Investor sentiment towards value ETFs is waning as stronger than expected Q3 earnings data coupled with inflationary fears maintain a run on the trade.
Over Q3, investors pulled roughly €3.7bn from value ETFs in Europe, according to Morningstar data, well above the previous record quarterly flow of €1.3bn recorded in Q1 2020 after COVID-19 ravaged markets.
Furthermore, outflows were experienced across regions.
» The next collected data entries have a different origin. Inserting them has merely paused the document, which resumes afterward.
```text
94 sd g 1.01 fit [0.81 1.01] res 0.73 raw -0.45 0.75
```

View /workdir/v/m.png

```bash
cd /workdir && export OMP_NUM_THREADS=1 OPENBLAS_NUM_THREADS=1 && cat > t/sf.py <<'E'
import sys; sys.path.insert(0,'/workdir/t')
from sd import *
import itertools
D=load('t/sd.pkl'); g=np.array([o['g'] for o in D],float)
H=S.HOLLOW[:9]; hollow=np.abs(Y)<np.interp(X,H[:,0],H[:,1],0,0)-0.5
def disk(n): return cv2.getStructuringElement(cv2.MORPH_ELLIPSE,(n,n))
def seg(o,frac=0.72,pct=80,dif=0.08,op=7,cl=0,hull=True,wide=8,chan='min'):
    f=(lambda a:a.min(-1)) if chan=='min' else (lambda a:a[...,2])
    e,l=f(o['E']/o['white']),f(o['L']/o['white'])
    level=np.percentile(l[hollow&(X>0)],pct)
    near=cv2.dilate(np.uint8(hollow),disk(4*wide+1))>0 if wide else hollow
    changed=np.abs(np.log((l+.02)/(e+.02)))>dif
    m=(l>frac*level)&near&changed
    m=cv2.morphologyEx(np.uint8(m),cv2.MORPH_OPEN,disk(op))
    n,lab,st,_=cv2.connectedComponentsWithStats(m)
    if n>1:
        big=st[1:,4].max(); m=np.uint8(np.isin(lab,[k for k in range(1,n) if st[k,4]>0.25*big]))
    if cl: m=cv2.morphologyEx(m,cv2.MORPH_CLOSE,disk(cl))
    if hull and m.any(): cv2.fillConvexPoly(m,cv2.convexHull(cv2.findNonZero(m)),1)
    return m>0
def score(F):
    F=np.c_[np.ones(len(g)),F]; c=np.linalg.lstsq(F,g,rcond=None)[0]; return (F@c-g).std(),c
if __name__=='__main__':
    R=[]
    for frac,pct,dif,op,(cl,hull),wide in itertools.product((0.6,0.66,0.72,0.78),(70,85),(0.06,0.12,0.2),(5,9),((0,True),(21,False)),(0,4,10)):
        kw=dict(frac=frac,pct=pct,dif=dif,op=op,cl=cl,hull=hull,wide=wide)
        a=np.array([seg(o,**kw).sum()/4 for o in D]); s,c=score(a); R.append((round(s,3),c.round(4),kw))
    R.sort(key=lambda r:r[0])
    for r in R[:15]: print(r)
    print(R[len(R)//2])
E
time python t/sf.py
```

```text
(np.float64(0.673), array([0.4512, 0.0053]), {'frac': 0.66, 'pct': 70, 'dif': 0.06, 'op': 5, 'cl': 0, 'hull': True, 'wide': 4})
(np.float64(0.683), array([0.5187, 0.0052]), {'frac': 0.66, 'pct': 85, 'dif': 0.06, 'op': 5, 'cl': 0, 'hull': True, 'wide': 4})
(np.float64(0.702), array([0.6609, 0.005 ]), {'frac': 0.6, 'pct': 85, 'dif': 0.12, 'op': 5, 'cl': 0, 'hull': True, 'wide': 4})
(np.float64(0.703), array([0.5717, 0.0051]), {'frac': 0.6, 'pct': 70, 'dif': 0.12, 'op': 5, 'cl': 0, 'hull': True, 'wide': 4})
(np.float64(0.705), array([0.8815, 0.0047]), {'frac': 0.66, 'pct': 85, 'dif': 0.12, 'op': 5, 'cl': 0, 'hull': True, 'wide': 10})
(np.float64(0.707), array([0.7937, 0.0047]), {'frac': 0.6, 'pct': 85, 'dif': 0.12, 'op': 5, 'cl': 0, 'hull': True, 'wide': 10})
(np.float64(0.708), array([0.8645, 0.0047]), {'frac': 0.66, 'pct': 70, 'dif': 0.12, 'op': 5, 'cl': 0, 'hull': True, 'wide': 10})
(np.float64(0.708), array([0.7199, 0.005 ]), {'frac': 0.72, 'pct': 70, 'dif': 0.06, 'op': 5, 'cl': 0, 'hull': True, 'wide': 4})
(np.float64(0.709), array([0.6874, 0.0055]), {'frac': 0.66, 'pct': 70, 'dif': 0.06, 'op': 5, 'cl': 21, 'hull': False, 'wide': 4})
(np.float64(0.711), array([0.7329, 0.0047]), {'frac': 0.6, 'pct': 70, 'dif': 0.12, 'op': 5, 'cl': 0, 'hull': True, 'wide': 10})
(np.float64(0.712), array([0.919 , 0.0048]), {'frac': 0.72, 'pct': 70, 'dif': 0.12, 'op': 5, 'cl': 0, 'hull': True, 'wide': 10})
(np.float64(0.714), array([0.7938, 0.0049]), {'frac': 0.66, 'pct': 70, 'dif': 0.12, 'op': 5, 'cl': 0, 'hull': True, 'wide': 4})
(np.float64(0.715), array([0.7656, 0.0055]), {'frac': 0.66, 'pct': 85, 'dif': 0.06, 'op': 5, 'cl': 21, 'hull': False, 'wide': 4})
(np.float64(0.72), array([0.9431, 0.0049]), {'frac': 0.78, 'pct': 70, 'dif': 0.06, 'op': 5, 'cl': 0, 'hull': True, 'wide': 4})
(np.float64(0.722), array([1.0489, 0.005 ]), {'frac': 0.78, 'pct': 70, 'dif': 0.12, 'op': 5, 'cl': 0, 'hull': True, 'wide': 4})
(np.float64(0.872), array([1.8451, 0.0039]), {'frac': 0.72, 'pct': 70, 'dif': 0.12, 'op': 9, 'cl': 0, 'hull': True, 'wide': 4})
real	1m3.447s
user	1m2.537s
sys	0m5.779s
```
Investors withdrew most from US large-cap value equity at €542m in the three months to the end of October, while global and European large-cap value equity ETFs posted outflows of €363m and €279m, respectively.
Briegel Laitao, associate analyst at Morningstar, said the rotation into value stocks, sparked a year ago following the Pfizer vaccine results last November, has been less about value stocks outperforming and more about growth stocks underperforming.
“It is not so much that value stocks have done well, more than growth stocks have done poorly, with the exception of energy,” Laitao said.
“The recent rotation out of value has very much been profit-taking along with a very strong earnings season for global equities prompting a return to growth and quality.”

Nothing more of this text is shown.